The petitioner, Herbert F. Steigler, was indicted for three murders in the first degree. His petition to be released on bail was denied by the Superior Court after a hearing held pursuant to the instructions of this Court. See In re Steigler, Del., 250 A.2d 379 (1969).

Two petitions to this Court ensued: Steigler first filed a motion for an order of this Court admitting him to bail or, alternatively, to reverse the order of the Superior Court refusing to admit him to bail. This Court denied that motion for the reasons herein reported. Thereupon, Steig-ler brought on a petition for a writ of prohibition. In support of that petition, Steigler contended (1) that the denial of bail violates his basic constitutional rights; and (2) that the indictment and warrant of arrest issued thereunder are fatally defective. Therefore, the petitioner urged, a writ of prohibition should issue to prohibit the Superior Court from attempting to exercise jurisdiction over him by trying him for the offenses alleged in the indictment; or, alternatively, to vacate the order of the Superior Court denying bail and to remand with instructions to admit the petitioner to bail on his own recognizance. The State moved to dismiss the petition on the ground that there is no jurisdictional basis for the writ.

Because of the nature of the application, we entered an order prior to written opinion, upon briefs and arguments and review of the record, denying both the motion to dismiss and the petition for prohibition. The reasons for that order are also reported herein.

I.

First, the application that this Court admit the defendant to bail:

Except for inherent powers, this Court has only such powers as are granted to it by statute or the Constitution, expressly or by necessary implication. There is no statutory or constitutional authority vested in this Court to grant bail prior to conviction. Generally, the courts of original criminal jurisdiction are given such bail powers (11 Del.C. Ch. 21; 10 Del.C. Ch. 33; 10 Del.C. §§ 1323, 1523, 1724) except that by recent enactment [11 Del.C. § 2103(b)] the Superior Court alone is authorized to admit to bail where a capital offense is charged.

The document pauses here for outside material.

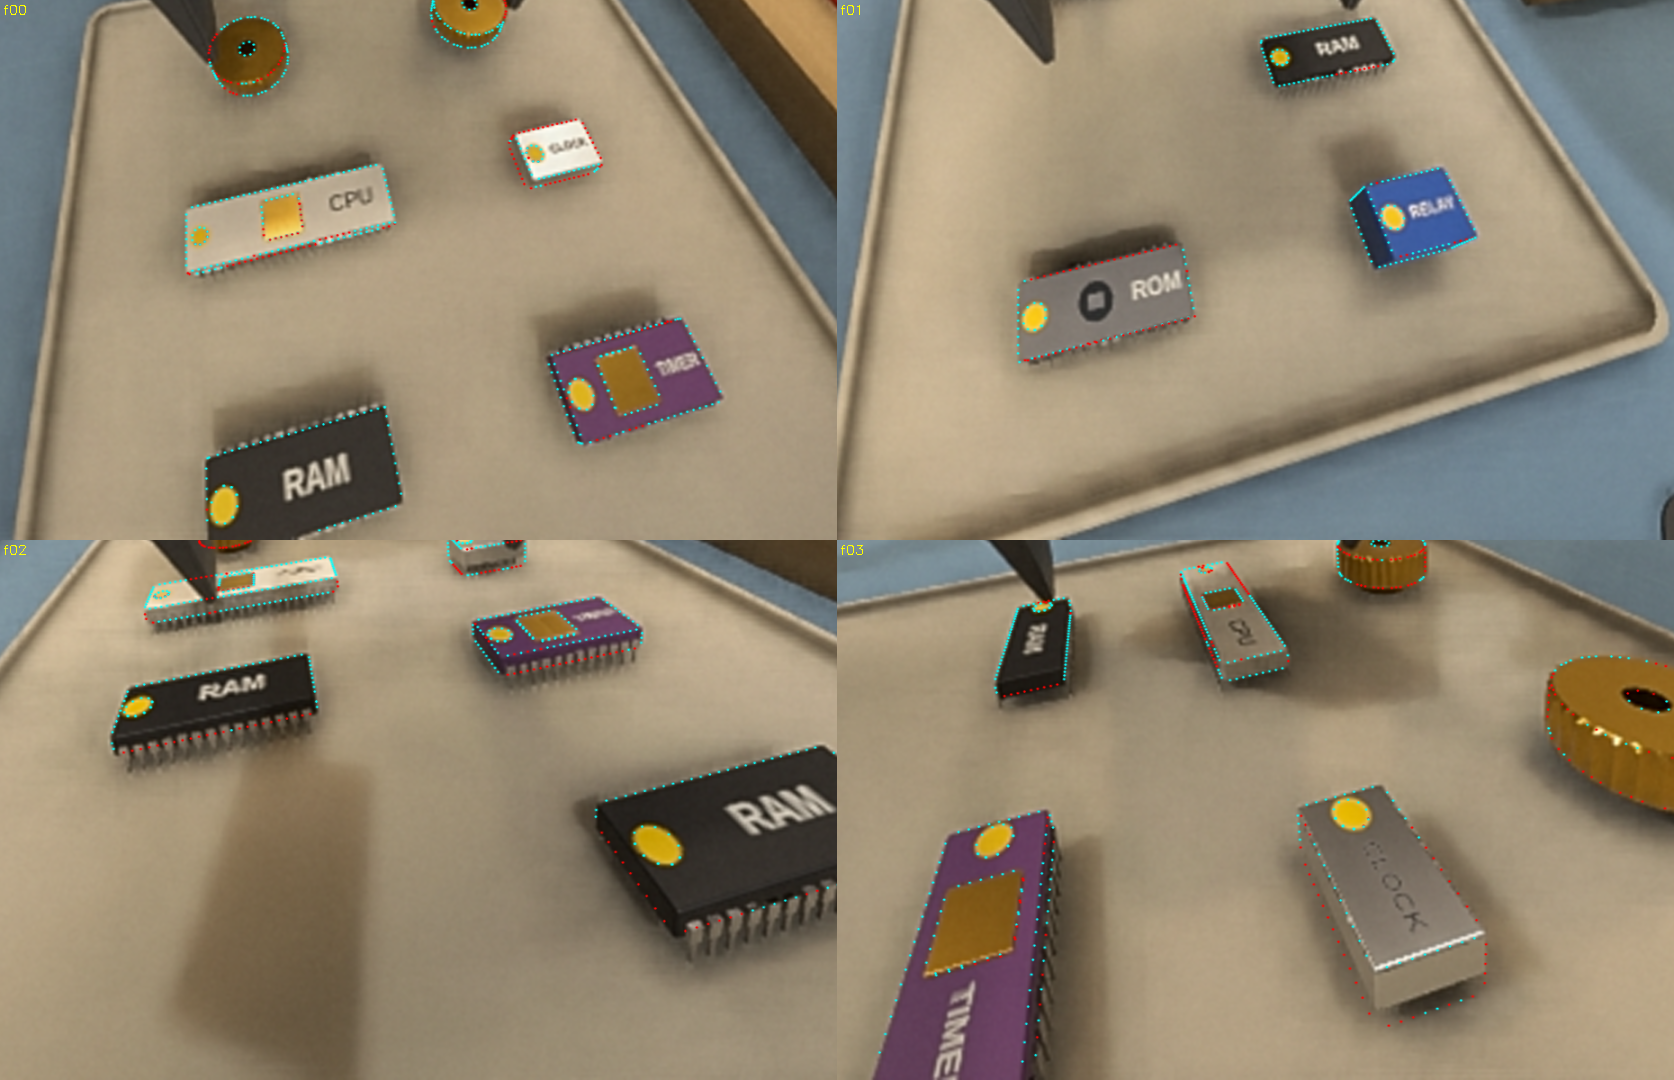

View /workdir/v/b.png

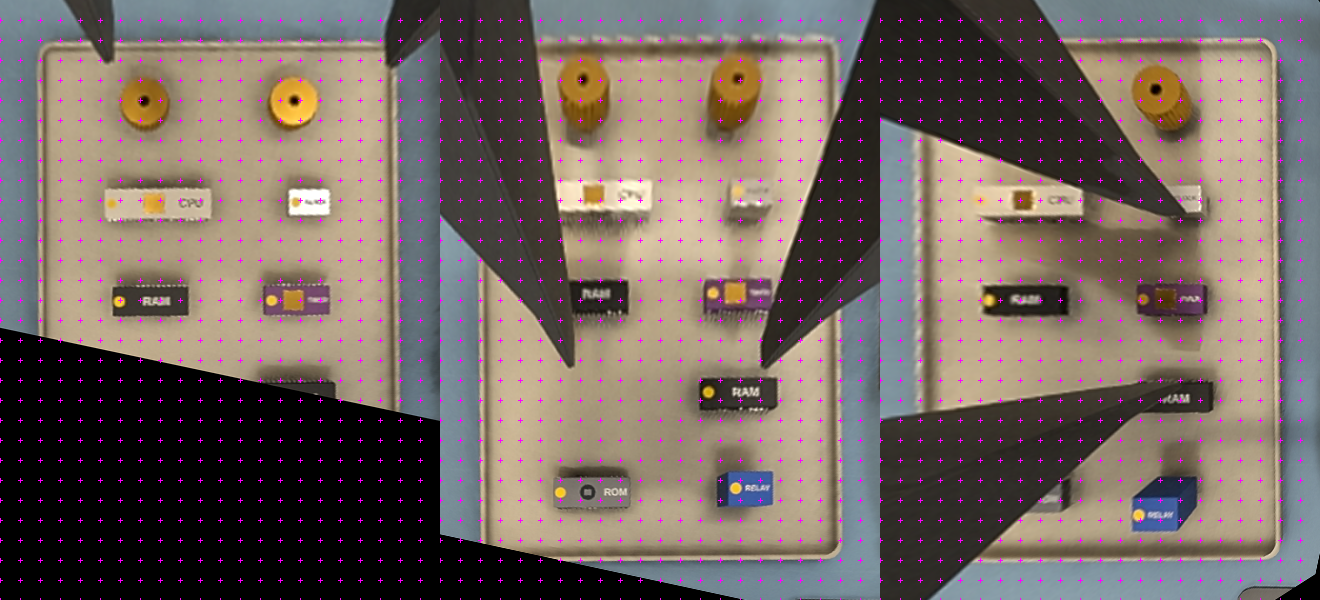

By virtue of 11 Del.C. § 4502, this Court may grant bail after conviction and pending an appeal. 1 But we find no authority for the grant of bail prior to conviction. Accordingly, we denied the defendant’s application for bail.

II.

As to the defendant’s motion that we reverse the order of the Superior Court refusing to admit the defendant to bail:

Clearly, the motion amounts to an appeal from an interlocutory order in a criminal cause. Under Art. 4 Del.Const. *303 § 11(1) (b), Del.C.Ann., this Court lacks jurisdiction to receive such an appeal. Hodsdon v. Superior Court etc., Del., 239 A.2d 222 (1968); Norman v. State, 4 Storey 395, 177 A.2d 347 (1962). Accordingly, we denied the application to reverse the order below denying bail.

III.

Turning now to the State’s motion to dismiss the petition for writ of prohibition:

As the first ground for the petition, the defendant contended that the indictment and the warrant of arrest issued thereunder are fatally defective. If this were so, the Superior Court would lack jurisdiction over the subject matter and the person of the defendant; and the writ of prohibition would lie to bar the Superior Court from proceeding with the trial. Bennethum v. Superior Court etc., 2 Storey 92, 153 A.2d 200 (1959); Raduszewski v. Superior Court etc., Del., 232 A.2d 95 (1967). Thus, this facet of the defendant’s petition was proper.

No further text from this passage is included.